When necessary, weighted pills were circulated into the well to provide additional hydrostatic head prior to removing the RCD bearing. These pills were either placed deep in the well via the drill string prior to pulling out of hole or placed into the marine riser via the riser boost line. The effect of temperature on the mud density over time was modeled prior to each trip off bottom to maintain the required hydrostatic head when pipe was tripped or casing was run. Any unplanned increase in mud density could lead to losses due to the very small margin between fracture gradient and pore pressure in the well.

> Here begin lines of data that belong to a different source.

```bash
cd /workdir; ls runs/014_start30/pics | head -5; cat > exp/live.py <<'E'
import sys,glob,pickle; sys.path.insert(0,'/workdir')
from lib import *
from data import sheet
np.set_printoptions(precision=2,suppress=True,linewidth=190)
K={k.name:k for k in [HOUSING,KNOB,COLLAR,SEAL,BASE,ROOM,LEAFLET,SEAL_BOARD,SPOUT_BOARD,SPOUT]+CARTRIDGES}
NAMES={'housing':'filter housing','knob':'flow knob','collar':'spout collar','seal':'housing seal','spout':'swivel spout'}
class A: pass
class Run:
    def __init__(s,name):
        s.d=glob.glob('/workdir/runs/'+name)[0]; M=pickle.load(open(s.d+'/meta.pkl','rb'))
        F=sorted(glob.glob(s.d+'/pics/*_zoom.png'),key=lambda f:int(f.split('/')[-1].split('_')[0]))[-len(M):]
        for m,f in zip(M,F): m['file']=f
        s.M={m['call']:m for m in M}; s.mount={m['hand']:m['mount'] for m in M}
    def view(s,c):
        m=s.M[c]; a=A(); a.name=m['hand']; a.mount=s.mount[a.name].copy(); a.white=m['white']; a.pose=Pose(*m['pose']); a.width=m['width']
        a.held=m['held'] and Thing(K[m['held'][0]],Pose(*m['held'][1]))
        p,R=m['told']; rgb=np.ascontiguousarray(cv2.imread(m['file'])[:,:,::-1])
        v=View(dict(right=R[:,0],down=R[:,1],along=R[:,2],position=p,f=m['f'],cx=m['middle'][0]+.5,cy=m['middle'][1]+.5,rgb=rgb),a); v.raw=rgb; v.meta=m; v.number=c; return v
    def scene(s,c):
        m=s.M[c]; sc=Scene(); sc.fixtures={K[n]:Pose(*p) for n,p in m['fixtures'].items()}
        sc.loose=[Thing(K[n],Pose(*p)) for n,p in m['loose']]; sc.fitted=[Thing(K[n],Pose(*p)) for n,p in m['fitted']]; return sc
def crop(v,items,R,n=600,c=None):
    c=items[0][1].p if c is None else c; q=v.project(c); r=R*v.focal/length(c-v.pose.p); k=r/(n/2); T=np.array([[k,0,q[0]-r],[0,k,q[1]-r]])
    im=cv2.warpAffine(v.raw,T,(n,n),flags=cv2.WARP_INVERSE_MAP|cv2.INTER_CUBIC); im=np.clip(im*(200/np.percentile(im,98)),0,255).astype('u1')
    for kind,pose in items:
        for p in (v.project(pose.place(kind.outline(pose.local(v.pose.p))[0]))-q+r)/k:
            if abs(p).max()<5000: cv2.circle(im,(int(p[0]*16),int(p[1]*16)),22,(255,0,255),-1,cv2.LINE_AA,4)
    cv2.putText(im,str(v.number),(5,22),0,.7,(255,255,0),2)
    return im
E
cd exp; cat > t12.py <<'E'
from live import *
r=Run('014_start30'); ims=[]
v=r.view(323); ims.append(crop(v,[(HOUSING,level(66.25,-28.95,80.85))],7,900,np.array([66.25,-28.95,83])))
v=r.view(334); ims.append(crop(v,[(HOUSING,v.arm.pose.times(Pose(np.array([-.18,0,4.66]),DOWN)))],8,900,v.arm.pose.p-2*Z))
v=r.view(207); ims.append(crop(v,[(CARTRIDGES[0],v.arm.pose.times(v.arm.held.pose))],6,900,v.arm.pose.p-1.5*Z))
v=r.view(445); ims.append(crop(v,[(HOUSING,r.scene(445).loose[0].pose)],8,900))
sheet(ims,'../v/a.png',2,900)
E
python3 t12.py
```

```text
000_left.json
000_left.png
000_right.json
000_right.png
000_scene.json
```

Well control awareness and the impact that MPD may have on established procedures was extensively discussed in training sessions and on a daily basis onboard. The rig BOP remained the primary means of securing the well in the event that any potential influx was suspected. Responsibility for closing in the well remained with the driller and was separate from all aspects of the MPD operation. The presence of the Coriolis flow meter enhanced the kick detection equipment onboard the rig and was an additional benefit obtained from the MPD operation.

Conclusions

MPD equipment was installed and operated on the semisubmersible rig. Techniques and procedures were transferred over to the operation from an earlier jackup campaign and adapted to meet the special needs of deepwater. Implementation of constant BHP enabled the deeper sections of the well to be drilled with minimal problems otherwise experienced when drilling in the narrow PP-FG environment of the Nile Delta. The well was drilled successfully to the Oligocene targets, and all data acquisition objectives were achieved.

This article is based on SPE/IADC 156912, “Utilizing MPD to Drill HPHT Deepwater Exploration Well,” presented at the SPE/IADC Managed Pressure Drilling and Underbalanced Operations Conference, 20-21 March 2012, Milan, Italy.